It has been three weeks since I started my work as a visiting research fellow at Asia Center at Seoul National University in Seoul, South Korea.
Today is another hot summer day...Every single person that I have met on bus, at school, and at convenient stores complained about this severe drought.
Some of them said sometimes they felt guilty even when they brushed teeth while running water, since this drought is causing much difficulties for farmers in Korea.
The picture uploaded shows the dried-out bed of Taepyong reservoir in Nonsan, South Chungcheong, which is craked like a turtle's shell. This is the worst drought in 104 years.
It could sound absurd to some people who are not familiar with Korean superstition, but we, Koreans are accustomed to blaming corrupted politicians for drought. When we have a severe drought, just like the one we are having, we are not reluctant to point our fingers at politicians, who we think did not care for the people who put their trust on them. When the politicians fail to care for the people, Koreans believe, the God (Haneul in Korean) gets raged and gives the people natural disaster in the form of drought, flood and so on.
Koreans now blame the politicians who are heavily involved in "Color" debate, not taking care of falling Korean economy partly due to EU financial crisis. The Left, called the Red by conservatives, is blamed for both politically using North Korea to regain their power and rewarding the North for their bad behavior; the Right is accused of spreading McCarthyism to keep their power intact.
How can I laugh at those politicians using the so-outdated word, "McCarthyism" to get the people's attention? In the post-Cold War era, Korea is so "Cold-War."
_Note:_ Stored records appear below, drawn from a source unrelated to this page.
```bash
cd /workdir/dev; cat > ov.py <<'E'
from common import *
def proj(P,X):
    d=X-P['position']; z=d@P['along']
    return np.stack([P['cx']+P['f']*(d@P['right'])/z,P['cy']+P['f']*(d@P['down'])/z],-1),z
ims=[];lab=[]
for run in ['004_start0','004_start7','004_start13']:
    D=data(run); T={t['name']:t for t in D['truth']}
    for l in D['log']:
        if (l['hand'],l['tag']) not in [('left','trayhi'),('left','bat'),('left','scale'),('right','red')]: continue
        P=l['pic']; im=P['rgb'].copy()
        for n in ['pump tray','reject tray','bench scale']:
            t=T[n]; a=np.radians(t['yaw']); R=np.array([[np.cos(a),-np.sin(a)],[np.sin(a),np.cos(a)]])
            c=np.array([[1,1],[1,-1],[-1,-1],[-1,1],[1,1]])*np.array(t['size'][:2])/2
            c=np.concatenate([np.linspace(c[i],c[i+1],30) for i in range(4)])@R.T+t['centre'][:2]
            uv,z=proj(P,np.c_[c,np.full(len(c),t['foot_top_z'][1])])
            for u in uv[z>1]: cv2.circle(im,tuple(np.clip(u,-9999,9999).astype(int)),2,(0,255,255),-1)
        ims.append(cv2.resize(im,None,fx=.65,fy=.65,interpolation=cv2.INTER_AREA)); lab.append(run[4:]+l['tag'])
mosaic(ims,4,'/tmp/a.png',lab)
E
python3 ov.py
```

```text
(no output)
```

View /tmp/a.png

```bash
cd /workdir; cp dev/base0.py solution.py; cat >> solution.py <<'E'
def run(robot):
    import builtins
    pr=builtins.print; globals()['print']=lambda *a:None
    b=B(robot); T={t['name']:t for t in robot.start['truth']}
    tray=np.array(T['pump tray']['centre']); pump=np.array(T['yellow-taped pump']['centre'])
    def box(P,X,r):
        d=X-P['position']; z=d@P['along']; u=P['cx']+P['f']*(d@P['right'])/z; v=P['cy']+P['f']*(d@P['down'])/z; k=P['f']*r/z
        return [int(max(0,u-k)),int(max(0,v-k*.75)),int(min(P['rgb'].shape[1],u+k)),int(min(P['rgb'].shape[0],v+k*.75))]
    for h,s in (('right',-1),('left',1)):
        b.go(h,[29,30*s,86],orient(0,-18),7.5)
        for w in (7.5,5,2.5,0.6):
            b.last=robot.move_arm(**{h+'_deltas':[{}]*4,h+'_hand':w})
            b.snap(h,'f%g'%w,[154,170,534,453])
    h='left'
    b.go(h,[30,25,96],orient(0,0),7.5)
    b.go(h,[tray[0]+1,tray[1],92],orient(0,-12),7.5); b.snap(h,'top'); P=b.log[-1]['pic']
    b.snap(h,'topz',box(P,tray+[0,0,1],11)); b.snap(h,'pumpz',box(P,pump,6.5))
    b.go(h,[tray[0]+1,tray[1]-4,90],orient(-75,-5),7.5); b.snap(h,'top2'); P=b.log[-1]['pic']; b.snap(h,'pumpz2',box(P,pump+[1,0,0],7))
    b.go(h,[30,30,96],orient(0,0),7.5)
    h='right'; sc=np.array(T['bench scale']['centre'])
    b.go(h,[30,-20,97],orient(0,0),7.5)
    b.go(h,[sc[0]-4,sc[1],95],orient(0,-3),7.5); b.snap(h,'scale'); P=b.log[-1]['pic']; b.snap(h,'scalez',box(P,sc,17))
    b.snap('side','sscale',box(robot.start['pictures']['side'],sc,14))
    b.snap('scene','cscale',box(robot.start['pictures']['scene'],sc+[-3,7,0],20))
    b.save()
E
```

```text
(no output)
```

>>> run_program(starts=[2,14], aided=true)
Opinion leaders in Korea urge Korean politicians to do something about both China heavily remilitarizing and Japan that could go nuclear in the near future. When Korea's giant neighbors seek for ways to balance by engaging in rearming, Korea is leaving behind because of domestic politics.
Korean politics seem to have reached a contentious limit. It seems just yesterday that people were criticizing the backwardness of Korean politics for dragging down the Korean economy, but now it has become a problem not just for the economy, but also for the national security. And maybe, the politicians could be the ones that are causing this severe drought.
We, Koreans, are thirsty for politicians who can get everything back on track!